Any thoughts on travel or accommodation this weekend? I would really like to catch the Sunday activities, but I do need to attend classes Friday and Monday. Is it feasible to make the journey affordably during a 72 hour window? Will I be able to find a place to stay just by showing up? Any thoughts or experiences welcome.
My only thought is that you would need to fly.
@tigertiger
I agree with you. Otherwise you will spend more than half you time on a bus getting there and back, most likely a sleeper bus. It is longer a trip than it appears on a map.
I flew to Lin Cang a week ago and it cost me 550 yuan one way - you can get a cheaper flight to Bangkok!
Accomodation in Jinghong likely to involve inflated prices right now. Anyway, for the 'Water Splashing Festival', which in fact has Theravada Buddhist religious meaning and is not just playtime for tourists (and it has strong playtime elements, which can get a little rough), I'd strongly advise Laos or Thailand, not Jinghong. However, I don't think fly-down/fly back in 2 days is worth it.
@Alien,
Laos & Thailand also have the Water Splashing Festival? How does it differ? Which part of Thailand and what dates?

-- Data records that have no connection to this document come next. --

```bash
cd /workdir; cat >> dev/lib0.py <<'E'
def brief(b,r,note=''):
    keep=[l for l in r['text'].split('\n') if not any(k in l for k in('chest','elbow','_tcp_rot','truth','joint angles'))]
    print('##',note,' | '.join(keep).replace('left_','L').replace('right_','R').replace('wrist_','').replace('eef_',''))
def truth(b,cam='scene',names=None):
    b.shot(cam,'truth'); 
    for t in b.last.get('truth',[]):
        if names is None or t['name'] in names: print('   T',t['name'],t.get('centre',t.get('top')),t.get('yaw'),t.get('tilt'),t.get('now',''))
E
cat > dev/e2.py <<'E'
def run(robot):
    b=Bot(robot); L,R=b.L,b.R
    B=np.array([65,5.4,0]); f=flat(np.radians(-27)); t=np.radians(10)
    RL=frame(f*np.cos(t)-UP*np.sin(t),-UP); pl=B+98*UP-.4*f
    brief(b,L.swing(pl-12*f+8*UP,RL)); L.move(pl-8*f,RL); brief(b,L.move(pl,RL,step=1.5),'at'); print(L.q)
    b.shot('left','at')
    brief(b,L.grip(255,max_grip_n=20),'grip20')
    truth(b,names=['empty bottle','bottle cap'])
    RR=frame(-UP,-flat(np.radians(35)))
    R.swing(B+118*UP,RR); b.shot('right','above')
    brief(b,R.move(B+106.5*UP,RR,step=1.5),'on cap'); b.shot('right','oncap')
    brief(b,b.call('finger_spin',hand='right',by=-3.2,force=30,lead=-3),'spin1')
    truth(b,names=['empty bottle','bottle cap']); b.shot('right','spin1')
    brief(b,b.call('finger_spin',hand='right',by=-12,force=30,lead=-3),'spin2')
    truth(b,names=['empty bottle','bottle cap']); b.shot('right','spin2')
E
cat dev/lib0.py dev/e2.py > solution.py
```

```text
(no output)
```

The official water splashing activity takes place on Tuesday April 15, 2014
It's actually quite an important event in Thailand.
More dates here: en.wikipedia.org/wiki/Water_Festival#List_of_Water_of_Festival
The 'Water-Splashing Festival' is celebrated everywhere there are Tai Buddhists (the word Tai is the usual spelling in English for people of a broad ethno-linguistic category of peoples which includes the Thai (of Thailand)), the lowland Lao, the Dai of Xishuangbanna and Dehong in China, and the Tai of the Shan state in Myanmar. I'm pretty sure it is also celebrated among Tai-speaking people in Northeast India, and among the Zhuang (also ethno-linguistically Tai) in China's Guangxi Province. In Thailand the festival is called Songkran; in Laos it is called Piimai Lao (Lao New Year). The festival has Theravada Buddhist significance, and much of this religious significance is lacking in the public displays of water-splashing conducted, with an eye on the tourist dollar, in China.
People go to the wats (Theravada Buddhist monastery-temples) to pay respects to the monks, and this is a means for making Buddhist merit for Buddhist laymen. This religious element, the basis of the festival itself, is downplayed in China, but you can see it virtually anywhere in Laos or Thailand. I think the Burmans (majority population of Myanmar) also celebrate it, in addition to the Tai of the Shan states. People respectfully splash the monks a little in the street as the walk past, but everywhere I know that it is celebrated there is also a great deal of fun water-splashing, etc., among laymen, and it can get a bit rough - don't expect to stay dry.